Sam watched as — perhaps for the first time in his life — Dean drank plain water with actual pleasure, like it was a cold bottle of El Sol. The chill in Sam’s stomach finally eased, and he almost fully relaxed, his eyes searching Dean’s posture for answers. And somewhere deep down, he already knew he wouldn’t get them that easily.

The moisture had left Dean’s eyes, replaced by their usual stubborn spark. The wall was going back up, brick by brick — and Sam couldn’t stop it.

“You have to talk to me, man.” Sam felt the urge to look behind that wall while it was still unfinished, while Dean hadn’t completely buried the fear yet.

“I don’t know what happened, Sam.”

“You had a nightmare or something?”

“Nothing we're gonna talk about.”

“Dean —”

“Sam! Just stop.” Dean cut him off and pushed himself into a half-sitting position, facing him.

“No! One second I go out for coffee, the next I’m watching you choke for air! How am I supposed to just stop?” Sam’s chest tightened at the memory.

“Speaking of coffee —”

“Dean!”

“Alright, alright.” He raised a hand, palms up in surrender. “I…” Something flickered in his eyes—something vulnerable — but it disappeared just as quickly, thrown behind the wall. He continued more evenly, “I don’t remember, okay? I just… couldn’t breathe. That’s all I can tell you.”

“Just couldn’t breathe, huh?” Sam shook his head in frustration. “Dean, people don’t just stop being able to breathe without a reason.”

“Well, we’re not normal people.” Dean swung his legs off the bed and buried his face in his hands, massaging his scalp. Escaping this conversation was the only thing he wanted right now. Hiding his fear from those too-perceptive eyes that saw straight through him.

“I’ll grab a shower — if you don’t mind skipping another sixty-one questions.” Dean ran a hand over his sweat-soaked T-shirt, his expression full of disgust.

“Sure.” Sam waved a hand and dropped heavily into the chair by the table, sighing in frustration.

For several minutes he just stared ahead, trying to figure out what had really happened — and whether Dean truly didn’t remember… or was, as usual, hiding the truth.

 


 

Dean shut the bathroom door behind him with relief and leaned back against it, letting it take most of his weight. His legs were still trembling, and he wasn’t entirely sure they would hold him. Breathing hard and deep, he closed his eyes and tried to find an answer to the single question flashing red in his mind:

What the fuck just happened?

He remembered everything in precise detail. The hunt for the Skinwalker. He could still feel the force with which the wolf had knocked him off his feet. His chest still ached from the crushing weight of it pinning him down. And he still remembered the blood, the torn flesh, the shattered bones that had been Sam.

But Sam was alive.

That’s all that mattered.

Sam was alive — and all of that had just been a dream. An unbelievably vivid, realistic dream.

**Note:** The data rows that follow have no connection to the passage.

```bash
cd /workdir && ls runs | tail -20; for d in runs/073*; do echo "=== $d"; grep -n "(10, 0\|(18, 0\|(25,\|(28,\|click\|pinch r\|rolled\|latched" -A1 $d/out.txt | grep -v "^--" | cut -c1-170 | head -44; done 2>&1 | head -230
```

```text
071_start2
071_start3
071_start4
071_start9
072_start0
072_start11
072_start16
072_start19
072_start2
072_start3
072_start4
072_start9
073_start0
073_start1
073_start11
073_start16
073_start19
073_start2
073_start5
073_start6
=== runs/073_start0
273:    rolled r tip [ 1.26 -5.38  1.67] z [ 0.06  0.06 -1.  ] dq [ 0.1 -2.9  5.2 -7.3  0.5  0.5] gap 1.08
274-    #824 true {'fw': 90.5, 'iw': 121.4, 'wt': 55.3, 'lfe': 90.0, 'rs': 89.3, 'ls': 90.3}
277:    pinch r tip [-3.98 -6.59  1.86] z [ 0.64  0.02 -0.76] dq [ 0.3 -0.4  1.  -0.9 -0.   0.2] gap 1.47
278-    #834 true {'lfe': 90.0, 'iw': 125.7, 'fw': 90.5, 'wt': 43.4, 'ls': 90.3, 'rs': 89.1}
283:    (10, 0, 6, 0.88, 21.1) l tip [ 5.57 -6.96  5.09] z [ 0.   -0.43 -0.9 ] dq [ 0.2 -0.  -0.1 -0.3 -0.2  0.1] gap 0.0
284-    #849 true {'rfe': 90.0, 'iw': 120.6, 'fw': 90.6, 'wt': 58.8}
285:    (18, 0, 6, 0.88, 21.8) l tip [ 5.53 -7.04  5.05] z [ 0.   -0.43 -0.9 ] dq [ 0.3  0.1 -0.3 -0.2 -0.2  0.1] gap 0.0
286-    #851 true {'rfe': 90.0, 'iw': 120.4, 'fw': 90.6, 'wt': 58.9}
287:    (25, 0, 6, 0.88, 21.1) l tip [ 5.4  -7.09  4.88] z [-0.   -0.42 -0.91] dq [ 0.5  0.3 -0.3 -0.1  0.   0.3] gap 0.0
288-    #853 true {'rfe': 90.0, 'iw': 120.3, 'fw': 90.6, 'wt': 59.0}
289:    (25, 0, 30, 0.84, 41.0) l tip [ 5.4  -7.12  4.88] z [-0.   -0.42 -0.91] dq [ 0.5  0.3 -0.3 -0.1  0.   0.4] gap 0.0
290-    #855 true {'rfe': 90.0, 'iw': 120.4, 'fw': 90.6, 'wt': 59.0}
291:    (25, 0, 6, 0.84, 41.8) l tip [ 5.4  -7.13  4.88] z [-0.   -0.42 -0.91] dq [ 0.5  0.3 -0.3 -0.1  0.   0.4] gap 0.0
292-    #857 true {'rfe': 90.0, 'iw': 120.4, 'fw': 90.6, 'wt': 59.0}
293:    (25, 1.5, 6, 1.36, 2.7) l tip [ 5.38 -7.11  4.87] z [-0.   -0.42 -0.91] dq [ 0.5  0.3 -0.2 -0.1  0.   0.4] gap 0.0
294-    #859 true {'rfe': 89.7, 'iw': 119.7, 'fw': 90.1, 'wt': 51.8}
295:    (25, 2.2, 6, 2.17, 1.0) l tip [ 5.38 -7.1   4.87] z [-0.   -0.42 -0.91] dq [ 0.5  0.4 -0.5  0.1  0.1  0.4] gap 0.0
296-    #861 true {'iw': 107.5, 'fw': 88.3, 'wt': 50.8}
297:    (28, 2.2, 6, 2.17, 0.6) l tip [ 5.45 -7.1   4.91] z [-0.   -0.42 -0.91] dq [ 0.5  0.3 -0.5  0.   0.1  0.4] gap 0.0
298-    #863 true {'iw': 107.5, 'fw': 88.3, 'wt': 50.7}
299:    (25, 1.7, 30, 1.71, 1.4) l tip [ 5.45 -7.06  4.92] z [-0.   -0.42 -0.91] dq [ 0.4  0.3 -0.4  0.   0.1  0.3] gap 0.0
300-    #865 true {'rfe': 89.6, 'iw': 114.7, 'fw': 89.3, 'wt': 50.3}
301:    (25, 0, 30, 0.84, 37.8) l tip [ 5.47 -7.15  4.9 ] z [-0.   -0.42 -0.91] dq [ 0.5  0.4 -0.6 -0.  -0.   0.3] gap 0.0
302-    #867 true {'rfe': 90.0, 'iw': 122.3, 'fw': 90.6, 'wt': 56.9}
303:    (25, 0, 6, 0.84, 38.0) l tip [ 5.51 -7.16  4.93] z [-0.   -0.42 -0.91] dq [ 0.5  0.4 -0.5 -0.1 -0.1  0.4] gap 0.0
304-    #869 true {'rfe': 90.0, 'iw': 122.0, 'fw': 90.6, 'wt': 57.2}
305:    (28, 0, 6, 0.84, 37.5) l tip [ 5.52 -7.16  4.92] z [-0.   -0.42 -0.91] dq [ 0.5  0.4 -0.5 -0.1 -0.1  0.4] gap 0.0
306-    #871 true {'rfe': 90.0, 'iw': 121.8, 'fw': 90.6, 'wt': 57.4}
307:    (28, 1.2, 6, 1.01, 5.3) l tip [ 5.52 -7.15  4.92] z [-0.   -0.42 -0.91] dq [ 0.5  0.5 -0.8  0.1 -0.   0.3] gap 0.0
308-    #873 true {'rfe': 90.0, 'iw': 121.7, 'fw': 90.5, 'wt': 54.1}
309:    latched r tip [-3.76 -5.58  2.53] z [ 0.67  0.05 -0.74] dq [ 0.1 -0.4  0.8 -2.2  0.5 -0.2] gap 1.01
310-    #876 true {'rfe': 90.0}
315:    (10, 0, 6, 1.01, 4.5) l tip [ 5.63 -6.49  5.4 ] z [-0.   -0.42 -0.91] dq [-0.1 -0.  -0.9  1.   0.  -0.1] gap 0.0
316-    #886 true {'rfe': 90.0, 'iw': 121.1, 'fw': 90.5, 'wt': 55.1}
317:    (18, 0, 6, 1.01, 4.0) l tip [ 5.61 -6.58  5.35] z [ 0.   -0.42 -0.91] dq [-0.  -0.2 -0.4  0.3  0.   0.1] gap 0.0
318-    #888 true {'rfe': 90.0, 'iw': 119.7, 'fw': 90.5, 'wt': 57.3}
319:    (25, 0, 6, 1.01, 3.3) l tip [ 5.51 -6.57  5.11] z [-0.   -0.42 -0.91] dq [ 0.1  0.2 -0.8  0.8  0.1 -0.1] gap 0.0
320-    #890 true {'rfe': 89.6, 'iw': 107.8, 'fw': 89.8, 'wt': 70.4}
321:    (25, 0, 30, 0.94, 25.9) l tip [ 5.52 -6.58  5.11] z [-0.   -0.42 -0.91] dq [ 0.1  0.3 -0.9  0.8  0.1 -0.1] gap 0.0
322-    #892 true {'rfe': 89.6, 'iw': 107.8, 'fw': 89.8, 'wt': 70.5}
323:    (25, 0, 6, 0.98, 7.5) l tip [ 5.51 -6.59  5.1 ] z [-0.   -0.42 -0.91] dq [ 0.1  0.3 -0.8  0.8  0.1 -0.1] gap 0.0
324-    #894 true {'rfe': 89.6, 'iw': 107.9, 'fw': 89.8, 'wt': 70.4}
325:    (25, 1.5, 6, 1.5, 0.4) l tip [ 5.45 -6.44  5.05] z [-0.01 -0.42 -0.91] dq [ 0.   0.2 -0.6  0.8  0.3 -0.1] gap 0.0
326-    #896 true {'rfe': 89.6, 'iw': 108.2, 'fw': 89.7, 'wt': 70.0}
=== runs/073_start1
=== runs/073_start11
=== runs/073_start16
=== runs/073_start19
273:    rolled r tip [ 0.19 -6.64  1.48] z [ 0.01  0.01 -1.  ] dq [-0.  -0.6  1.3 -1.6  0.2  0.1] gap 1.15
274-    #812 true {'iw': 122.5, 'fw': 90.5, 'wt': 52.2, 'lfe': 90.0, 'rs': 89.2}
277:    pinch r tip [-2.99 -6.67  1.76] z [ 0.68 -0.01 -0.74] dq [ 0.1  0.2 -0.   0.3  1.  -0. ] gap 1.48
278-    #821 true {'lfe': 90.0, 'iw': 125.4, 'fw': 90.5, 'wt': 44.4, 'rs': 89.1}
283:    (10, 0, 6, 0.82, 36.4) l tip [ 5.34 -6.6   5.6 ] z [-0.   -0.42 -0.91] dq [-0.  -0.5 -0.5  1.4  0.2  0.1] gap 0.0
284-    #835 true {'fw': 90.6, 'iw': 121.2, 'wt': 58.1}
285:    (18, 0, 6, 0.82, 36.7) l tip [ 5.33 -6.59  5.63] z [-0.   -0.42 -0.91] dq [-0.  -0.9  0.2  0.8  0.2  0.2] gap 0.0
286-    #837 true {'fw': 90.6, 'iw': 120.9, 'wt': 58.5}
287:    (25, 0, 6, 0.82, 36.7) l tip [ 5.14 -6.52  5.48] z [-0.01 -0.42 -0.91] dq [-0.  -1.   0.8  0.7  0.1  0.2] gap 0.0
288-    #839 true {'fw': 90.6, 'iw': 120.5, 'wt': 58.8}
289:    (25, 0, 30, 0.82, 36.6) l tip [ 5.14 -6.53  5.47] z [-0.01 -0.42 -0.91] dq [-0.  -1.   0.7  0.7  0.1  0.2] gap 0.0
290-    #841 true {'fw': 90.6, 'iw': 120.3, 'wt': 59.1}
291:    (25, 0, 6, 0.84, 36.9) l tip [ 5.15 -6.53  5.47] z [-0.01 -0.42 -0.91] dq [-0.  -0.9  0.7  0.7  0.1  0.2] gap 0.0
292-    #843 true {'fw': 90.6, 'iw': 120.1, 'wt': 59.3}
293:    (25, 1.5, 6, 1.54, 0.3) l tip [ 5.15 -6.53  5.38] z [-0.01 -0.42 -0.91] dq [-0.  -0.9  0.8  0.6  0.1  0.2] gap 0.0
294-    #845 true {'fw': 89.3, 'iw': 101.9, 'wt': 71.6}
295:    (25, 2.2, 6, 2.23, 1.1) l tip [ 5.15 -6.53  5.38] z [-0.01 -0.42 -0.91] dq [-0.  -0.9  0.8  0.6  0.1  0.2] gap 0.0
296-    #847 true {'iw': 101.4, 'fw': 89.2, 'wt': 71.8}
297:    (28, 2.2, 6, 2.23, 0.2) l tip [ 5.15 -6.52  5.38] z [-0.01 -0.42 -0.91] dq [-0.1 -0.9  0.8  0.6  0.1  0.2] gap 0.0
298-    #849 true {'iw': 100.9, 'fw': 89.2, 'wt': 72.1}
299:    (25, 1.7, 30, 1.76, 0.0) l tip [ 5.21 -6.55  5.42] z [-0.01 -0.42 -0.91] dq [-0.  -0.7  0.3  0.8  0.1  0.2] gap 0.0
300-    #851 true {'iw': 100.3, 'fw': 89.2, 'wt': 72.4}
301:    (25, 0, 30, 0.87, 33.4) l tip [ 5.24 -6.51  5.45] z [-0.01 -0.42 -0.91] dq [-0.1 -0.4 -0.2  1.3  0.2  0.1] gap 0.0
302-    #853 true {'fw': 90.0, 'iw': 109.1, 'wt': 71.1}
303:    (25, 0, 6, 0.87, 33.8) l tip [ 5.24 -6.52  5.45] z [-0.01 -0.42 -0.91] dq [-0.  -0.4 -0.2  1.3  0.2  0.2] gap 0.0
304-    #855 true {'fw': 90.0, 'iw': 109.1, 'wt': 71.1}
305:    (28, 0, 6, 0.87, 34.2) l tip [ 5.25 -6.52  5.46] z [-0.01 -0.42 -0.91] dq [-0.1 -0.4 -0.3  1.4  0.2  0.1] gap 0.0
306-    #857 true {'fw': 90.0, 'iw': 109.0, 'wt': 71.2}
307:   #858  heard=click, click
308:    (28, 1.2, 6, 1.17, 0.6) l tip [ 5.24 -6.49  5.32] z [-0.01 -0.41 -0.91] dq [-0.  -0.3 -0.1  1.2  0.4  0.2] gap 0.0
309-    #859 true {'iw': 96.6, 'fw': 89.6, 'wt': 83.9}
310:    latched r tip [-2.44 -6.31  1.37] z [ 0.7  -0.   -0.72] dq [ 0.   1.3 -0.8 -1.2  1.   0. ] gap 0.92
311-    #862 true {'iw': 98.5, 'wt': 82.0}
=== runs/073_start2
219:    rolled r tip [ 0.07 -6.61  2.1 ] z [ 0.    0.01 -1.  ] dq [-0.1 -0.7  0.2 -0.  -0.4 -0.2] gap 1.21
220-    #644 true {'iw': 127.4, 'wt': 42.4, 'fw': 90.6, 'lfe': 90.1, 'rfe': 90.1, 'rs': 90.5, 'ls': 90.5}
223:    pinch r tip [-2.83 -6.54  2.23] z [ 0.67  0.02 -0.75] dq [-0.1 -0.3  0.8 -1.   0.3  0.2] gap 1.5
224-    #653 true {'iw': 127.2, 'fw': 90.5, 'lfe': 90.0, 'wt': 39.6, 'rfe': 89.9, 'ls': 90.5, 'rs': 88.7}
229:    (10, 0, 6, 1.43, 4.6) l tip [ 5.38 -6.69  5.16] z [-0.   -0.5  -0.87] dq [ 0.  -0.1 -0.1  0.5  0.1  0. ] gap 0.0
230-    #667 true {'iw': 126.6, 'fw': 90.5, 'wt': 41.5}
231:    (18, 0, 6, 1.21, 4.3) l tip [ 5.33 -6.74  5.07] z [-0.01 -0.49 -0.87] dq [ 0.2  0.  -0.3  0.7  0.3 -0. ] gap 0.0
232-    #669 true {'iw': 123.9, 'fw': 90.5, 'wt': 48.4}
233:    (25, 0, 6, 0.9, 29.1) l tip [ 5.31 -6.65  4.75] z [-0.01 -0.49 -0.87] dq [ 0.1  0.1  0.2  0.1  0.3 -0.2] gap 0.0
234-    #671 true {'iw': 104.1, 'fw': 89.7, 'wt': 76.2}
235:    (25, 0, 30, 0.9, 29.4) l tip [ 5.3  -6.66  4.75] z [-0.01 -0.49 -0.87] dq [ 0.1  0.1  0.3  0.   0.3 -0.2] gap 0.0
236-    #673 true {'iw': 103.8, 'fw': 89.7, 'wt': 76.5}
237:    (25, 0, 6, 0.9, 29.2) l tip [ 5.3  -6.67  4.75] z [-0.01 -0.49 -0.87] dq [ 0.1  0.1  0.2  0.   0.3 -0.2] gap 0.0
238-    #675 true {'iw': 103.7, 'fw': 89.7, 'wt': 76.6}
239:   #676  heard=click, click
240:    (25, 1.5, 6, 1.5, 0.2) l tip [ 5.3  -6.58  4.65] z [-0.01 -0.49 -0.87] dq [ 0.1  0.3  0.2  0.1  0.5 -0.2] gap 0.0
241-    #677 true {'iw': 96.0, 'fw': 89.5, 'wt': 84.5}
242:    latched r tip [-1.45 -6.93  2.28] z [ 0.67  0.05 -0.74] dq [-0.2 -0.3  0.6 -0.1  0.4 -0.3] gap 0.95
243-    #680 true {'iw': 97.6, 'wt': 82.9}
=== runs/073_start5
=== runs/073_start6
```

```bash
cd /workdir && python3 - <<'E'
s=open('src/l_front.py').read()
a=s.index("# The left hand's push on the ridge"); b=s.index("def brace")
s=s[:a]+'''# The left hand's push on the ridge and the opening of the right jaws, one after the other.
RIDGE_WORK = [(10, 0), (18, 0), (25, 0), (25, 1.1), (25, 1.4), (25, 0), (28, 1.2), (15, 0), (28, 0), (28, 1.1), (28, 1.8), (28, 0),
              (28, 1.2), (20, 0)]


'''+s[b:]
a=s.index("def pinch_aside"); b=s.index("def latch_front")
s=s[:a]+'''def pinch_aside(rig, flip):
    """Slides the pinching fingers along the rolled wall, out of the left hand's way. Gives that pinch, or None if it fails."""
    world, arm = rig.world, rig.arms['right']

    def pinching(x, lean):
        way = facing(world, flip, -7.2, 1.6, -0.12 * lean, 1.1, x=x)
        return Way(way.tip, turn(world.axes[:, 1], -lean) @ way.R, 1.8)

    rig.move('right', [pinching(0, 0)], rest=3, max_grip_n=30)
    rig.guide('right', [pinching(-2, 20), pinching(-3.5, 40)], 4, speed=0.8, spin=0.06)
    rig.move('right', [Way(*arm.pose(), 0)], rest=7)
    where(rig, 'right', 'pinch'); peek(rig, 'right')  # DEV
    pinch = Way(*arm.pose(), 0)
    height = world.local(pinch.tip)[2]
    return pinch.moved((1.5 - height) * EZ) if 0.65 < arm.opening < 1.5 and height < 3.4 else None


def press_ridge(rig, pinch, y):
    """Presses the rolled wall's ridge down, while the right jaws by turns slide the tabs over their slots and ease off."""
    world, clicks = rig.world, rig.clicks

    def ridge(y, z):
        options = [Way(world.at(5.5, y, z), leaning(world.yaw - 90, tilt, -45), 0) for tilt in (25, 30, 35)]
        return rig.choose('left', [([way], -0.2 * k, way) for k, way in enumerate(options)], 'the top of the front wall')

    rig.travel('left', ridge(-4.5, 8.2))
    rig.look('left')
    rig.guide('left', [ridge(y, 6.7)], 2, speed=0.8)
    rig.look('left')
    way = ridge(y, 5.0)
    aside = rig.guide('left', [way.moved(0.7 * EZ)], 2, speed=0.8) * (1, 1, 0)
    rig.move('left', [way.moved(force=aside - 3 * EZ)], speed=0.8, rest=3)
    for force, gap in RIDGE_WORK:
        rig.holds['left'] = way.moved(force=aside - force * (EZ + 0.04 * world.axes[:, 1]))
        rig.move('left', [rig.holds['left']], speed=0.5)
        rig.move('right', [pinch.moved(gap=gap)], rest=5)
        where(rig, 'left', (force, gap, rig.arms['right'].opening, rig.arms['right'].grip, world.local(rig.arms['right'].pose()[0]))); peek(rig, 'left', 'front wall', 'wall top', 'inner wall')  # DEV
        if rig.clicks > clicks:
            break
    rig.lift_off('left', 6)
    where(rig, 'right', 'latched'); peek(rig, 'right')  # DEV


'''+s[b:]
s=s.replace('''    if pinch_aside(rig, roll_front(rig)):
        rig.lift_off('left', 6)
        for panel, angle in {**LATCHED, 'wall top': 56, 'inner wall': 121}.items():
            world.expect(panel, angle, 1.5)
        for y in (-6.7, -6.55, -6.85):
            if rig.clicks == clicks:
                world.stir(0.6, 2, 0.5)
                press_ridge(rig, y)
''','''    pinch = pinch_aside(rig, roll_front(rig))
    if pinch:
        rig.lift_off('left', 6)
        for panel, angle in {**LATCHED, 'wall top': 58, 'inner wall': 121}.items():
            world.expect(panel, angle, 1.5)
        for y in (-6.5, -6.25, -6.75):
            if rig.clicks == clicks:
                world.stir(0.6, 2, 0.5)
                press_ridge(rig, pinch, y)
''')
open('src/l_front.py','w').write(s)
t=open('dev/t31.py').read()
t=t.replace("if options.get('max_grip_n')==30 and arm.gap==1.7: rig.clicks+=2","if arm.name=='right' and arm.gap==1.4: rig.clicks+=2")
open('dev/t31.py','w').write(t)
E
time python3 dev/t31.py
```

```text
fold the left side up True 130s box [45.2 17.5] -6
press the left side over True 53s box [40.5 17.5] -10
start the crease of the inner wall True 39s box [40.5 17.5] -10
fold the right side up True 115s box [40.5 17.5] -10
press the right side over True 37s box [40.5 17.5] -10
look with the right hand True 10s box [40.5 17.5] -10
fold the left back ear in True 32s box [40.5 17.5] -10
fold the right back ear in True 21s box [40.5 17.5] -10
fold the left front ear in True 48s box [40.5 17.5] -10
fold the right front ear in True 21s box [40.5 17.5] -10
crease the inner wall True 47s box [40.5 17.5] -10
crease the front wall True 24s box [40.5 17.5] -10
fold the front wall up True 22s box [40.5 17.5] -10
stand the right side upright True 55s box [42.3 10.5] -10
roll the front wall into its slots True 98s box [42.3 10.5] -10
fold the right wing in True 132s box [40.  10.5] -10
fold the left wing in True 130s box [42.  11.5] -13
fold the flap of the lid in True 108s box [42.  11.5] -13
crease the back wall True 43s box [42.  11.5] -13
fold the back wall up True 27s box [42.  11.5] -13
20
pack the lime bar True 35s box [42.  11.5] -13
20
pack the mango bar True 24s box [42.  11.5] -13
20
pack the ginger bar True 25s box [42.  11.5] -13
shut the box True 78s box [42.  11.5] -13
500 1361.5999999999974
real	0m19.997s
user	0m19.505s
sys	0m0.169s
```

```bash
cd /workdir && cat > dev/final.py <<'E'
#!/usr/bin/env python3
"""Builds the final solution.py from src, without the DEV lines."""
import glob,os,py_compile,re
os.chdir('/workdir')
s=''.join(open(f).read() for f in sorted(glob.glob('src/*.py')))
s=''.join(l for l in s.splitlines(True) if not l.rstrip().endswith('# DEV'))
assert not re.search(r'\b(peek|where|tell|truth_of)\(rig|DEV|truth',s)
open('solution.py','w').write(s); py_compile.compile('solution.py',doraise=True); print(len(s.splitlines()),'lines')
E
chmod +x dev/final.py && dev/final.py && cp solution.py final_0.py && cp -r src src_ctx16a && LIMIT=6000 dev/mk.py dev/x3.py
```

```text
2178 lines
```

But then who had she been? A witch? A demon? Dean had never seen or heard of anything like her. She had looked like something caught between a ghoul and a ghost. The truth was, he barely remembered what she'd looked like at all — only how she had smelled of rot. And her calm gaze, in which he had seen his own death reflected back at him.

If she had wanted to kill him, why hadn’t she finished the job? Where had she gone?

Dean couldn’t remember anything except the smell and the flashes of color that had swallowed him in the moment he thought was the end.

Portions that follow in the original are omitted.